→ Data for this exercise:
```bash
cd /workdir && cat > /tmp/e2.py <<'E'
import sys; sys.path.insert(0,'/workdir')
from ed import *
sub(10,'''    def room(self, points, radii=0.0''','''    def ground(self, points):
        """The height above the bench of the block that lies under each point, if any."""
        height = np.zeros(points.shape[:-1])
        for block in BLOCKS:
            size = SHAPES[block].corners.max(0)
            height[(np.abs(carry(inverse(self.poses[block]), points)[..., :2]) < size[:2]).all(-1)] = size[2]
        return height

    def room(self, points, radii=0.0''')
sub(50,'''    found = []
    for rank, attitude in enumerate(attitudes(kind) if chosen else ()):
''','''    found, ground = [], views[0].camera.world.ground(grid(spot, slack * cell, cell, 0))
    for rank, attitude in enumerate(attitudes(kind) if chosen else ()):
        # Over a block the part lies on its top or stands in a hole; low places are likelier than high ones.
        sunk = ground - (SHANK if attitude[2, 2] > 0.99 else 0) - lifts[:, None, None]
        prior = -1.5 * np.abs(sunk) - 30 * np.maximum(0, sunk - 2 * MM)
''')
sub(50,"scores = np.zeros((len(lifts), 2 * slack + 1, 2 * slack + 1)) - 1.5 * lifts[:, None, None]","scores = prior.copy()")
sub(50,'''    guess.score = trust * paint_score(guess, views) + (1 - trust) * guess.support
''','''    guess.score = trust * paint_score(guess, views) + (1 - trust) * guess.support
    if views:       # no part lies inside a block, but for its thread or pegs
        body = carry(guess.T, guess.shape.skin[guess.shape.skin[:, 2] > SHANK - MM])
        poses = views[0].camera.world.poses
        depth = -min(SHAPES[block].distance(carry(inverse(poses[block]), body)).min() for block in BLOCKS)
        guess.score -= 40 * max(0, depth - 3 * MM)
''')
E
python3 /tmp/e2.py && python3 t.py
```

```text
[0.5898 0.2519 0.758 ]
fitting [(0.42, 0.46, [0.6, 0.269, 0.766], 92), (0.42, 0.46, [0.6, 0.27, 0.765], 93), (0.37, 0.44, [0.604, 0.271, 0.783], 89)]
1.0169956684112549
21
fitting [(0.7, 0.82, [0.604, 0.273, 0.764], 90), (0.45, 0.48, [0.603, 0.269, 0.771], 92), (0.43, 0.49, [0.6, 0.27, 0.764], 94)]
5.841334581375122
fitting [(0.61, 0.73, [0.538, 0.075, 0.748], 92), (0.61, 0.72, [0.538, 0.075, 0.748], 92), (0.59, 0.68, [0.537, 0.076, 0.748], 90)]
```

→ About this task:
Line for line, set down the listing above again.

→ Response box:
```bash
cd /workdir && cat > /tmp/e2.py <<'E'
import sys; sys.path.insert(0,'/workdir')
from ed import *
sub(10,'''    def room(self, points, radii=0.0''','''    def ground(self, points):
        """The height above the bench of the block that lies under each point, if any."""
        height = np.zeros(points.shape[:-1])
        for block in BLOCKS:
            size = SHAPES[block].corners.max(0)
            height[(np.abs(carry(inverse(self.poses[block]), points)[..., :2]) < size[:2]).all(-1)] = size[2]
        return height

    def room(self, points, radii=0.0''')
sub(50,'''    found = []
    for rank, attitude in enumerate(attitudes(kind) if chosen else ()):
''','''    found, ground = [], views[0].camera.world.ground(grid(spot, slack * cell, cell, 0))
    for rank, attitude in enumerate(attitudes(kind) if chosen else ()):
        # Over a block the part lies on its top or stands in a hole; low places are likelier than high ones.
        sunk = ground - (SHANK if attitude[2, 2] > 0.99 else 0) - lifts[:, None, None]
        prior = -1.5 * np.abs(sunk) - 30 * np.maximum(0, sunk - 2 * MM)
''')
sub(50,"scores = np.zeros((len(lifts), 2 * slack + 1, 2 * slack + 1)) - 1.5 * lifts[:, None, None]","scores = prior.copy()")
sub(50,'''    guess.score = trust * paint_score(guess, views) + (1 - trust) * guess.support
''','''    guess.score = trust * paint_score(guess, views) + (1 - trust) * guess.support
    if views:       # no part lies inside a block, but for its thread or pegs
        body = carry(guess.T, guess.shape.skin[guess.shape.skin[:, 2] > SHANK - MM])
        poses = views[0].camera.world.poses
        depth = -min(SHAPES[block].distance(carry(inverse(poses[block]), body)).min() for block in BLOCKS)
        guess.score -= 40 * max(0, depth - 3 * MM)
''')
E
python3 /tmp/e2.py && python3 t.py
```

```text
[0.5898 0.2519 0.758 ]
fitting [(0.42, 0.46, [0.6, 0.269, 0.766], 92), (0.42, 0.46, [0.6, 0.27, 0.765], 93), (0.37, 0.44, [0.604, 0.271, 0.783], 89)]
1.0169956684112549
21
fitting [(0.7, 0.82, [0.604, 0.273, 0.764], 90), (0.45, 0.48, [0.603, 0.269, 0.771], 92), (0.43, 0.49, [0.6, 0.27, 0.764], 94)]
5.841334581375122
fitting [(0.61, 0.73, [0.538, 0.075, 0.748], 92), (0.61, 0.72, [0.538, 0.075, 0.748], 92), (0.59, 0.68, [0.537, 0.076, 0.748], 90)]
```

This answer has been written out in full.